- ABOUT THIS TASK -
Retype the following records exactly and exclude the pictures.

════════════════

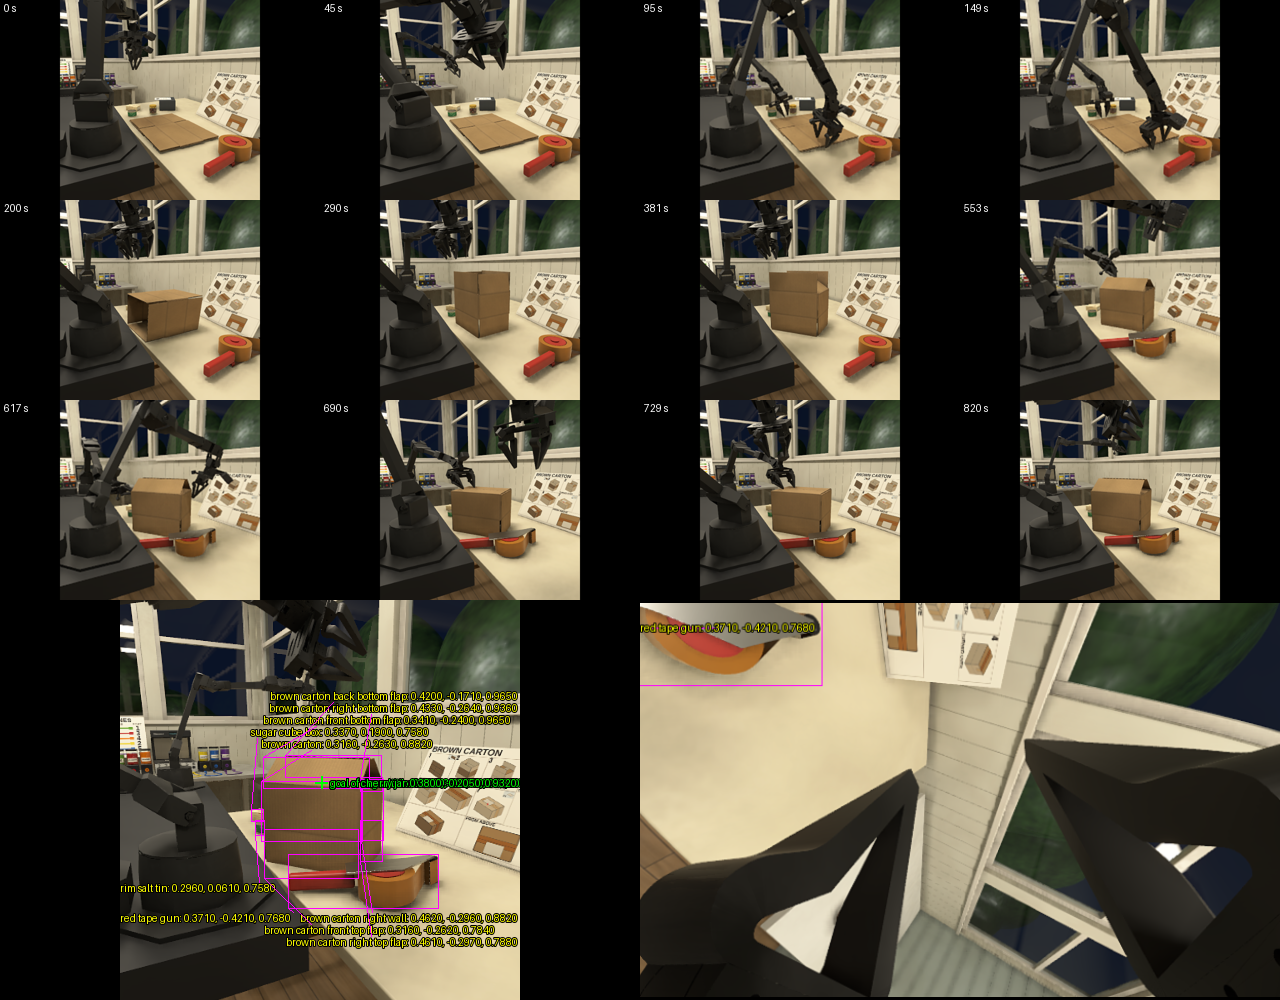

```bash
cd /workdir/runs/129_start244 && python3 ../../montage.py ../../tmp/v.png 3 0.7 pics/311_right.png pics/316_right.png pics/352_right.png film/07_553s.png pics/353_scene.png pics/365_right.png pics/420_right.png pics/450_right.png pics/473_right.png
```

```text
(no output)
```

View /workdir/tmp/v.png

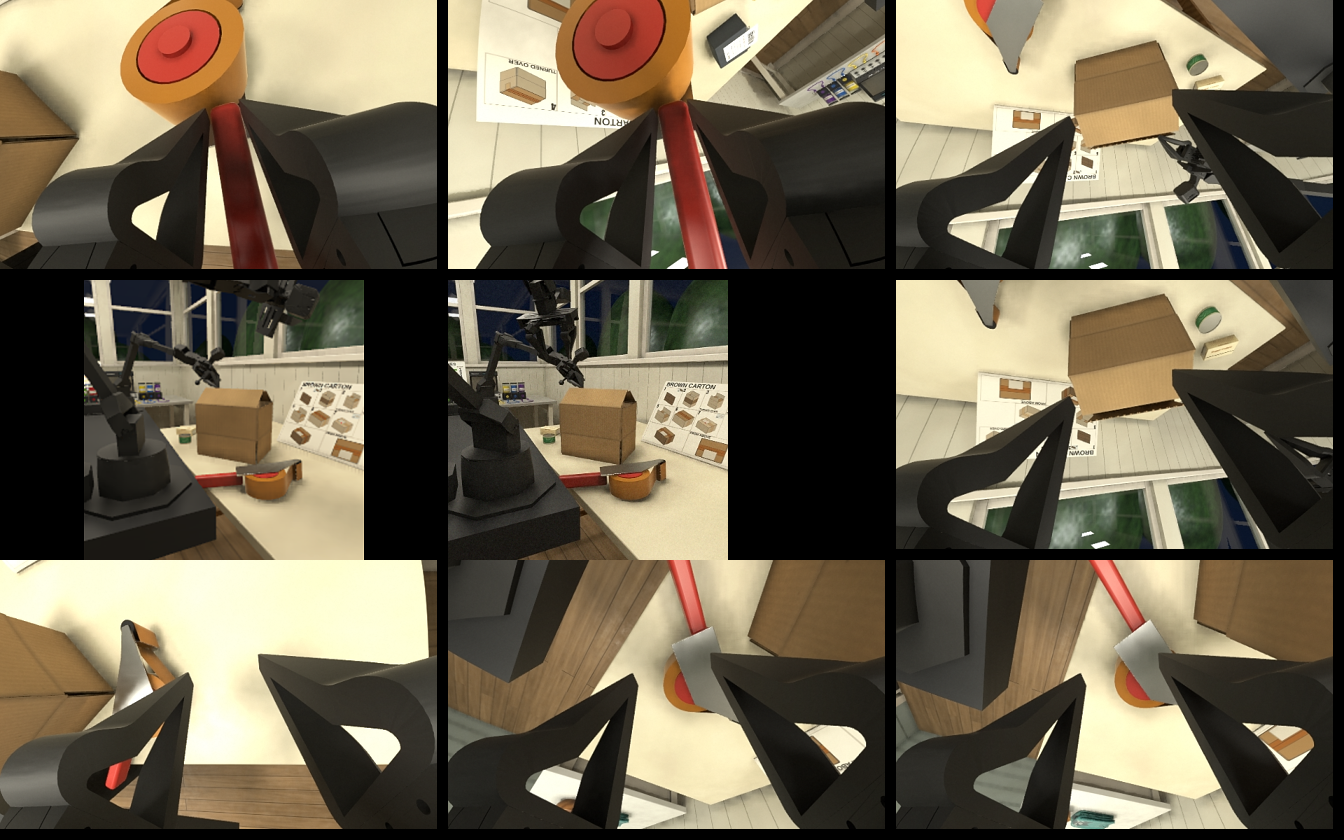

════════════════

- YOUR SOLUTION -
```bash
cd /workdir/runs/129_start244 && python3 ../../montage.py ../../tmp/v.png 3 0.7 pics/311_right.png pics/316_right.png pics/352_right.png film/07_553s.png pics/353_scene.png pics/365_right.png pics/420_right.png pics/450_right.png pics/473_right.png
```

```text
(no output)
```

View /workdir/tmp/v.png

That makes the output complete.